Durante said:
No, lets argue about that one. From anything I can tell they did a much better job regarding both stability and performance than any of their previous games, and they should be commended for that.
Of course it's not as stable and fast as Modern Warfare or Mass Effect, but such comparisons are neither useful nor fair.
You can only really speak anecdotally about Bethesda RPGs, but my take so far is that Skyrim's a step on from New Vegas (which I appreciate is Obsidian) in terms of performance and stability. That's been the only one so far I could make Large Address Aware and basically push to these obscene levels without any noticeable hit or crash problem. I still don't think I'm at the limit of Skyrim yet, and I'm using ancient graphics card drivers, too. People with Nvidia cards waiting for driver updates are betting on the wrong horse, if you ask me.
What does seem obvious is that this is less an 'overhauled' Gamebryo than one with lots of bells and whistles stuck on top, some of which might well be causing the unique problems some people are having. Just look at the weird way the new shadows behave, almost like they're not an integral part of the scene. And those horrible radial blur and DoF effects that wreak such havoc with framerates - I turned those right off.

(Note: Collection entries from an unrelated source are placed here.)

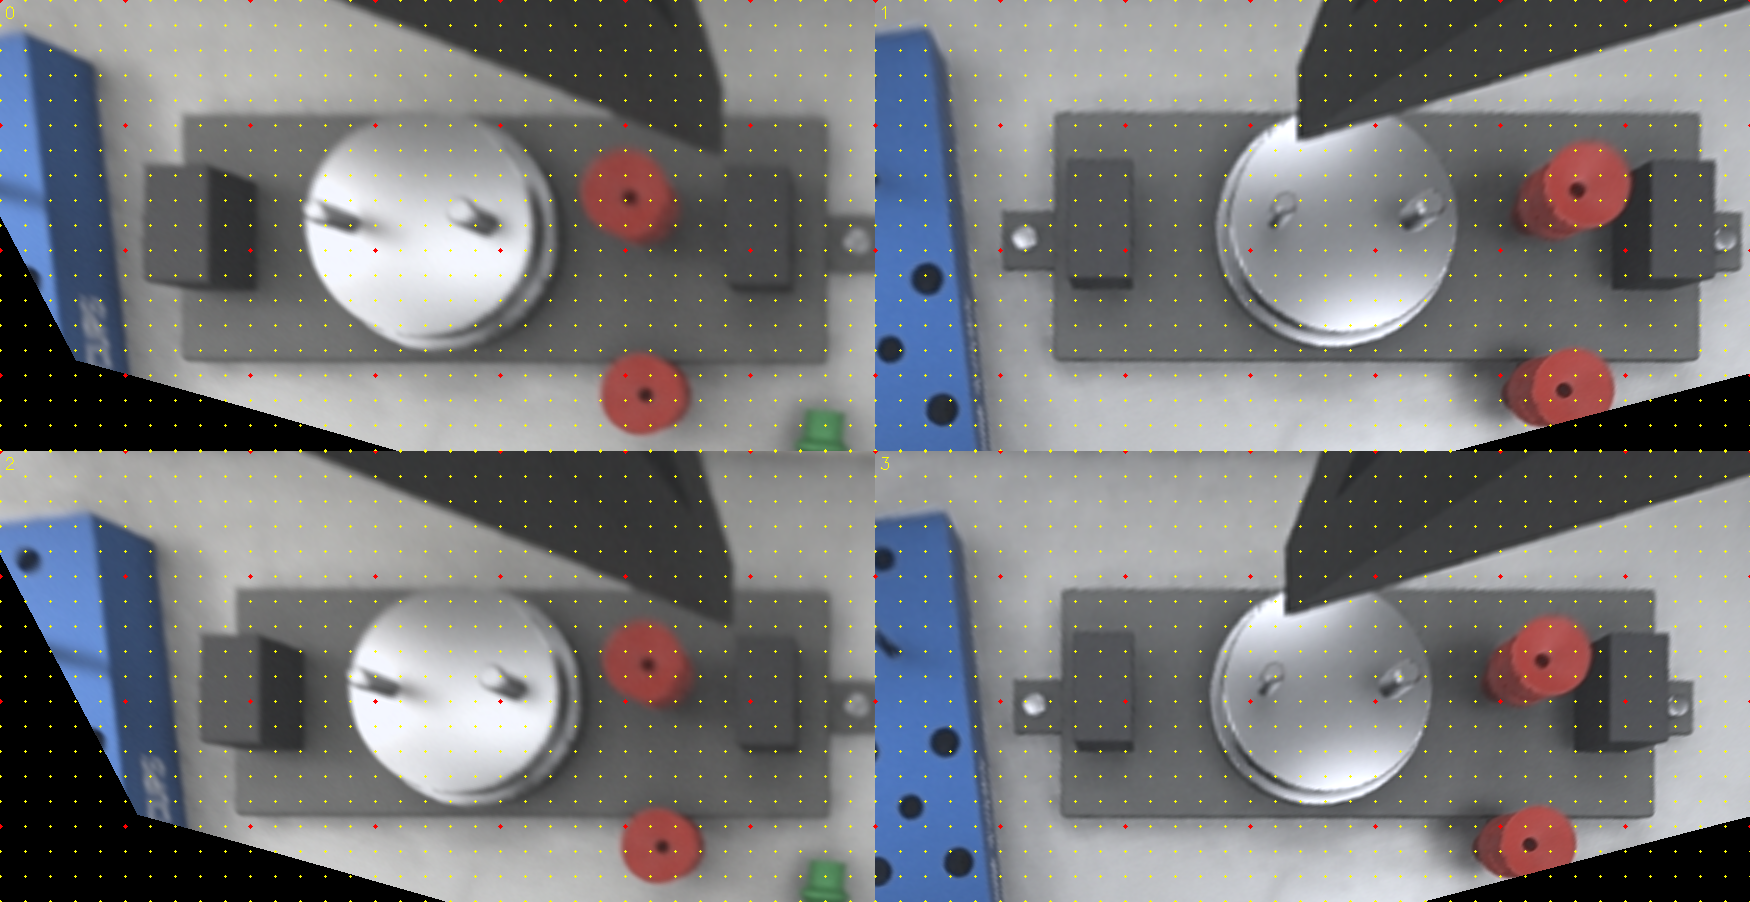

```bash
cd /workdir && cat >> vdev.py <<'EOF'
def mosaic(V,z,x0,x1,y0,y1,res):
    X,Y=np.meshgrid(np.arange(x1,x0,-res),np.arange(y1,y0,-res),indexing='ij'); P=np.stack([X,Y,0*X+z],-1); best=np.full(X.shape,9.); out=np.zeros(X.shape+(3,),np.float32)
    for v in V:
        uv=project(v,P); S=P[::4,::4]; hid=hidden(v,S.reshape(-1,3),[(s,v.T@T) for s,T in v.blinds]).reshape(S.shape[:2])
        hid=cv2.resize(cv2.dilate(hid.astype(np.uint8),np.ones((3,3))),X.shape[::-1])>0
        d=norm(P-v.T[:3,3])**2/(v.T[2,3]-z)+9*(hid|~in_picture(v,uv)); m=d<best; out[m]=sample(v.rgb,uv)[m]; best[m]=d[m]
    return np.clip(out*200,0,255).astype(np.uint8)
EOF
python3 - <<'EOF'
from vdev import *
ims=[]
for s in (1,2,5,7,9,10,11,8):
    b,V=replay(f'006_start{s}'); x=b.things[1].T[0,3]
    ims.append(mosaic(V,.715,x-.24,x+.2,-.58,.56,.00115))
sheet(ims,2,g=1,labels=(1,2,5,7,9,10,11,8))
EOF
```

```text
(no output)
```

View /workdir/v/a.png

It's too early to really talk of quest bugs, etc. The inventory's not as awful as people make out, though you can tell the idea of keyboard control just wasn't in Bethesda's head until the very last minute. The character generation is awful, and just the latest dumbing down of the same FaceGen tools that were a helluva lot more complete in Oblivion than Fallout, which itself was like molecular biology next to this abomination. FaceGen itself is incredibly versatile and makes proper, attractive, asymmetrical faces; but the way these games hack features off and impose presets makes a monster of it.

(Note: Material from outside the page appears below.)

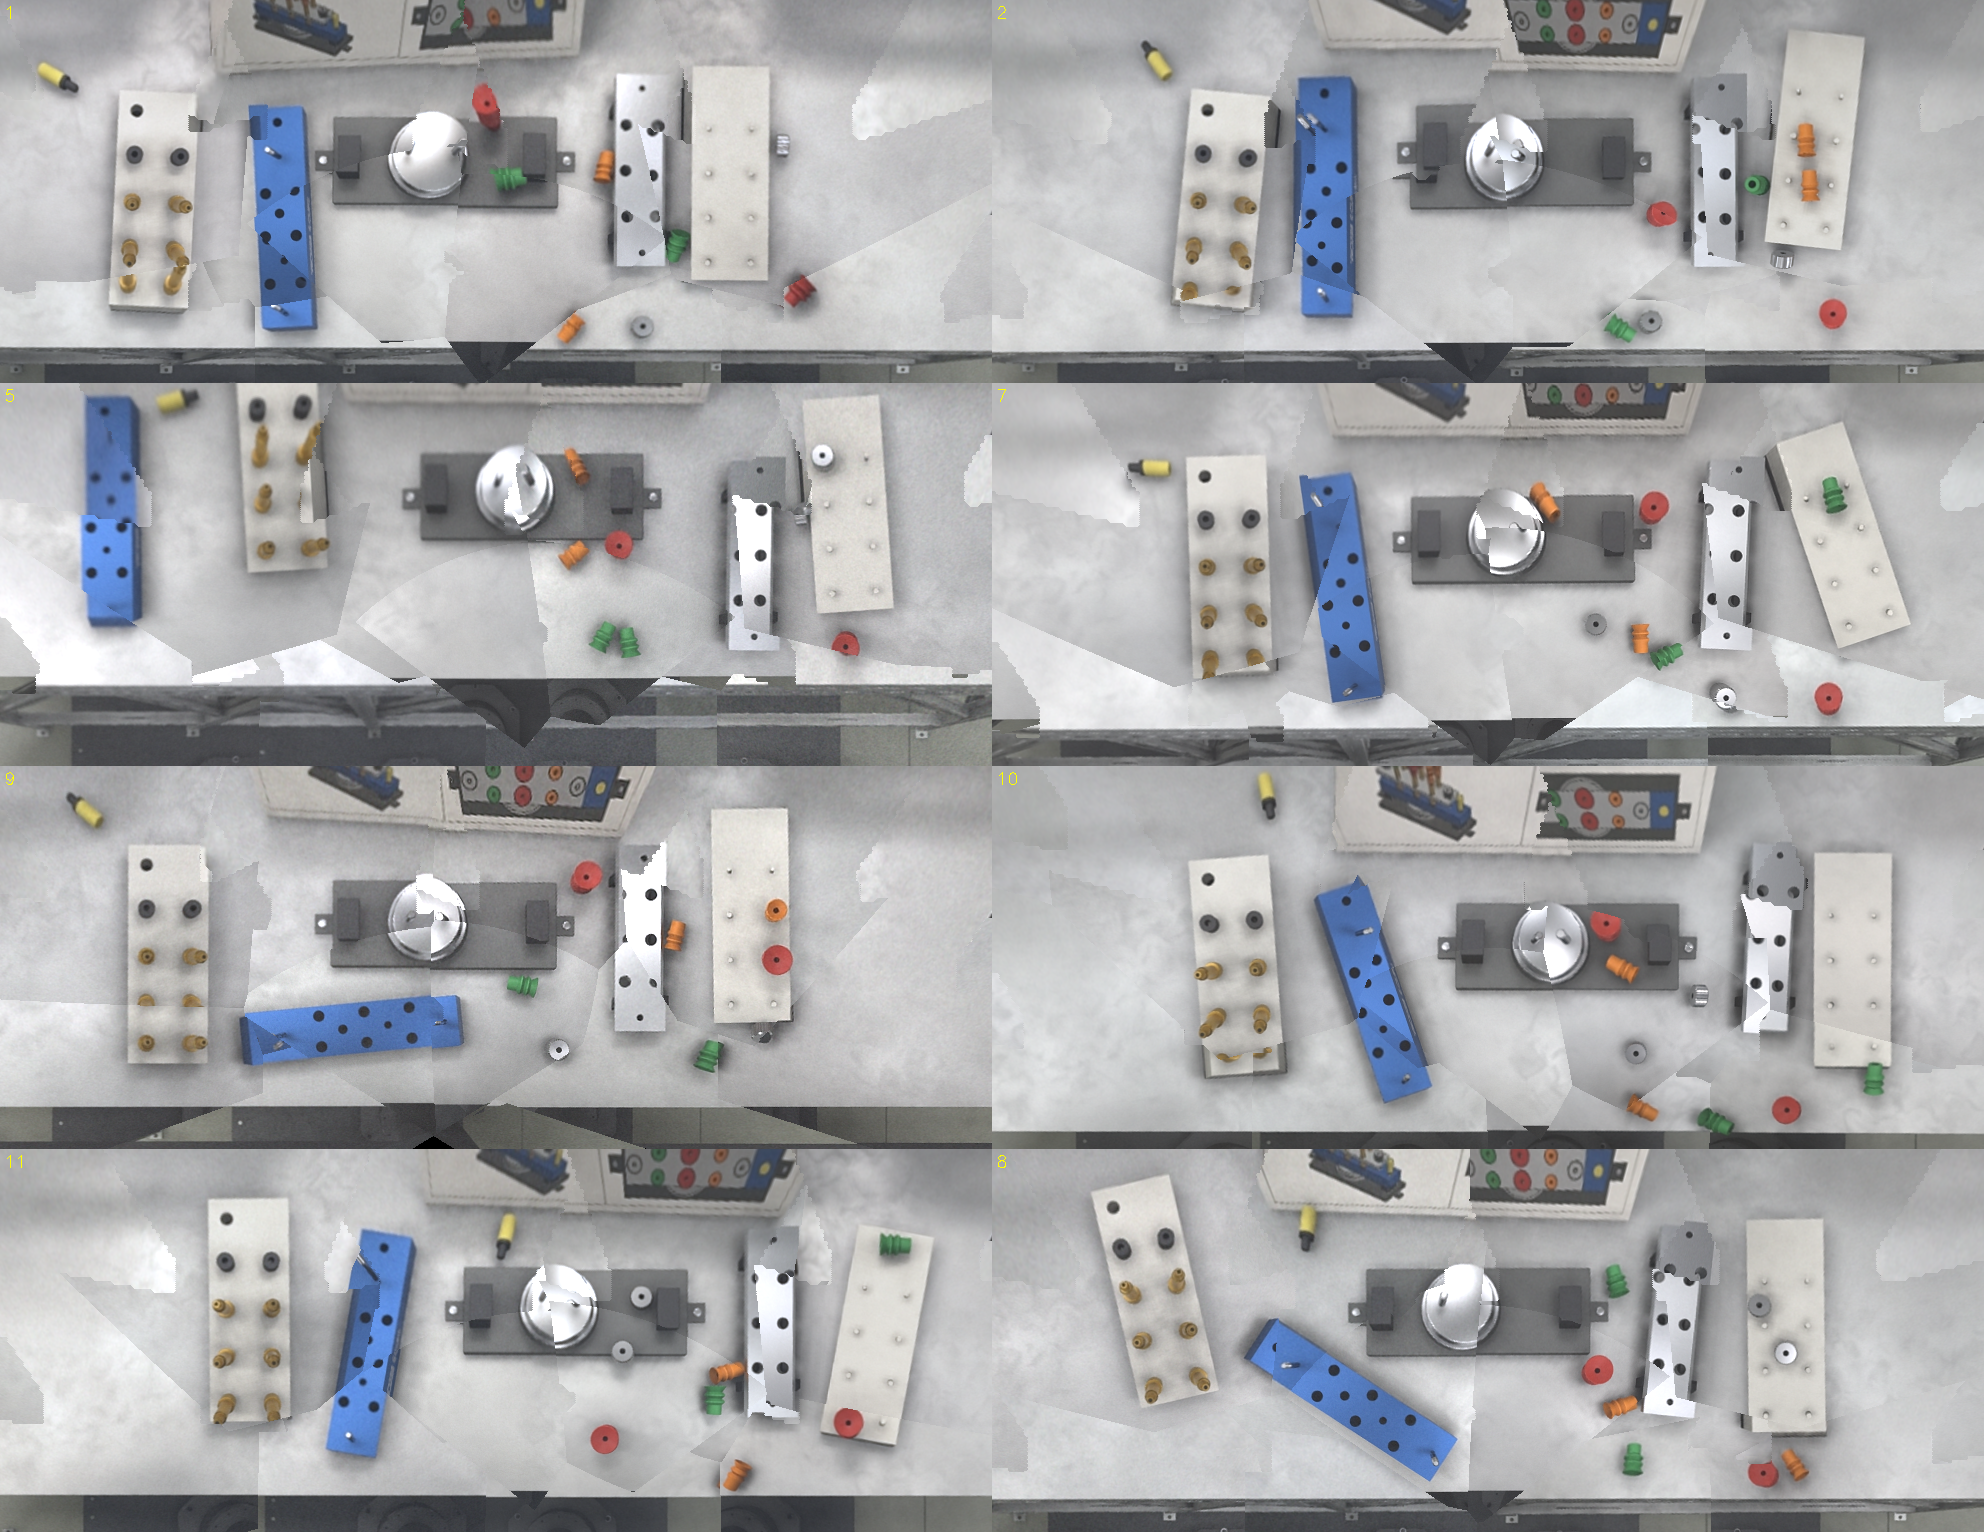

I think there's a lot of hidden complexity in Skyrim that makes it more sensitive if you decide to mess with the rules a bit. A lot has been taken (not directly, obviously) from popular Oblivion environment mods, and I wouldn't be surprised if there's a lot more swapping of meshes and textures between day and night variants than before. That's more load on the technology. Messing with the global time modifier seems to have more violent side-effects than before, too.
In all, though, I'm impressed. Didn't expect to get such good results after just a day of using old Oblivion tweaks. People will complain about it being Gamebryo again but I'd
much rather have a game where you can just pop down the console and do everything you're used to than some ghastly scenario where everything's locked down and you're having to relearn from scratch.